Я перекрестился и отошел, с болью и ужасом.
Пиньков рассказал, как было:
– Да, он убил ее, Гришка-Ящер. Убил подло. Он был не просто Гришка, а власть, ихняя власть, комиссаром лесов, дорог и еще чего-то, нашего округа. Он явился ко мне на ферму, хвастался всемогуществом, хлопал меня запанибрата и обещал даже покровительство. Он упивался властью, мог теперь безнаказанно красть, насиловать, убивать. Меня он пока не трогал, от пресыщения. Но тронул Машу – и получил отпор. Она взяла у меня револьвер, и я показал ей, как надо делать. Я просил ее ночевать на даче. Она не захотела. Как случилось – не установлено. Можно предполагать, что ему как-то удалось, когда Маша была в коровнике, под вечер, дети спали, а Настя ушла в город, пробраться в домик и спрятаться. Ночью не подпустили бы собаки, разбудили. Он выждал ночи. Ночь была бурная, страшный ливень. Маша вошла, убралась, – всё было прибрано в комнате, – и стала читать письмо, которое я принес ей[утром. Вы представьте, какой же ужас… письмо ей было от ее Федора, из плена! Надо же так случиться. Он писал ей, что жив-здоров. В самый тот день пришло. Так и нашли, зажато в ее руке.
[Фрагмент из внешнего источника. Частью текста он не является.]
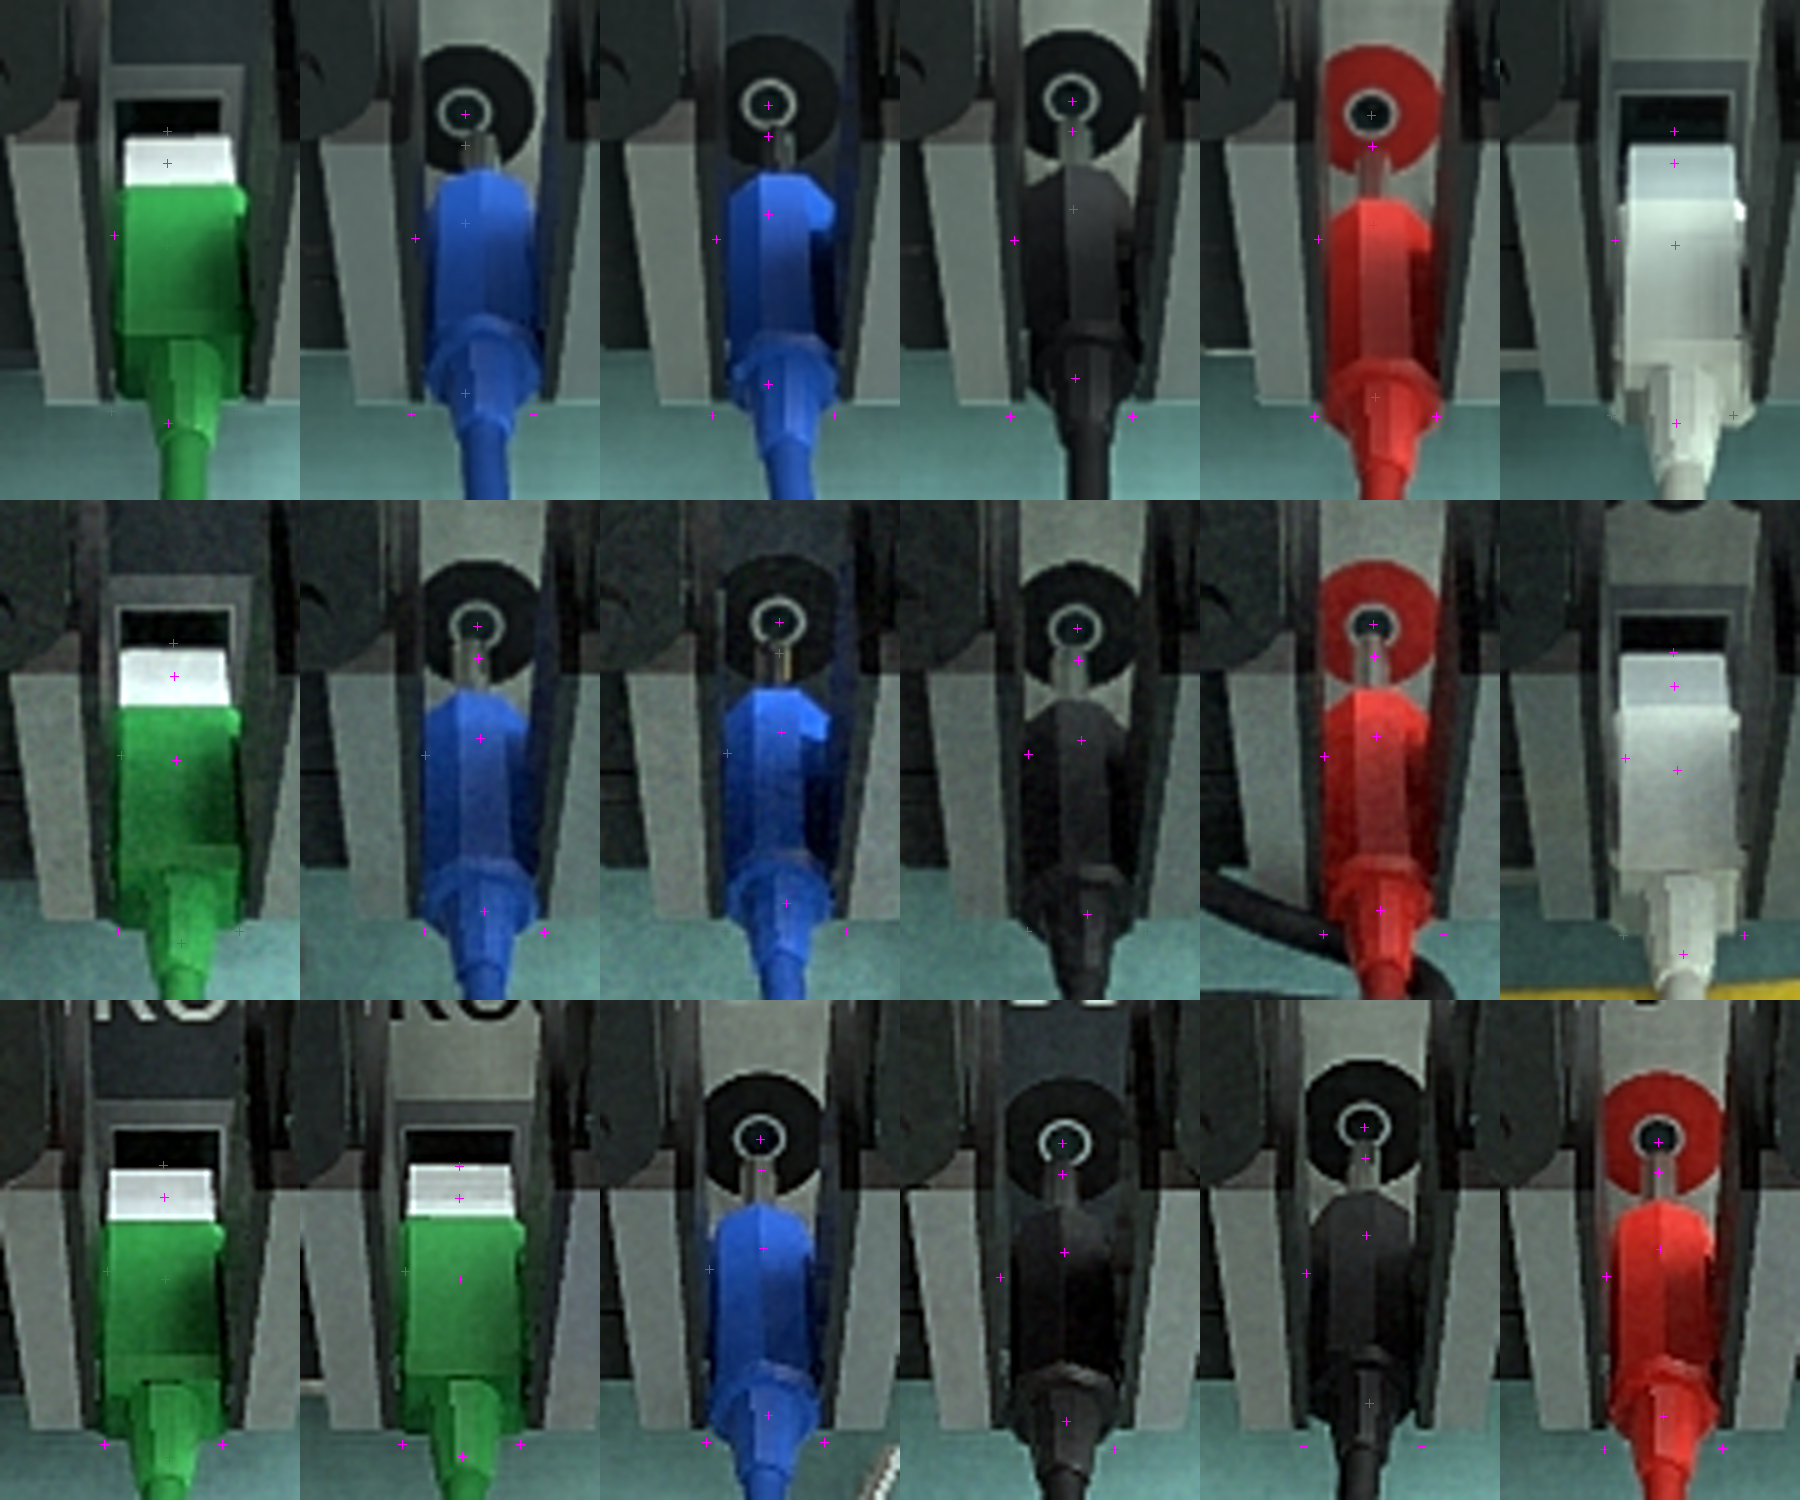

Он хотел ее силой, но она, очевидно, не давалась… и он ее заколол штыком, ржавым штыком. Этот штык все признали, был у него такой. Следствия не было. Машу не осмотрели даже. А Гришка скрылся. После его видали, под Мелитополем. Он жив и кем-то опять у них. Когда хоронили Машу, наши бабы, рыбачихи, садовничихи, все бабы… оскорбленные за сестру свою, за вечную правду… грозой подошли к ревкому, требовали суда… Им пригрозили… пулеме-том! Можете спросить – все скажут. Это не забудется никогда. Меня арестовали – «за бунт»! Мне удалось выскочить в окно. Меня спасли татары, под Аю-Дагом. Пришли немцы, и я вернулся. И вот, поставил крест. Там теперь, на могиле, памятник, а крест – сюда… Детишки пока, до отца, на ферме. Коров забрали. Осталась одна, пасу. Да вот, крест… Да, Ма-ша… да, крест, на всем…
Март, 1936 г.
Париж
Виноград
В городке у моря, с приходом добровольцев, жизнь как будто опять наладилась. Пошли толки, что теперь и в Европе поняли, наконец, опасность, «теперь уж возьмутся и нам помогут», и в подкрепление толков сообщали, что в Ялту пришли ихние корабли с пушками.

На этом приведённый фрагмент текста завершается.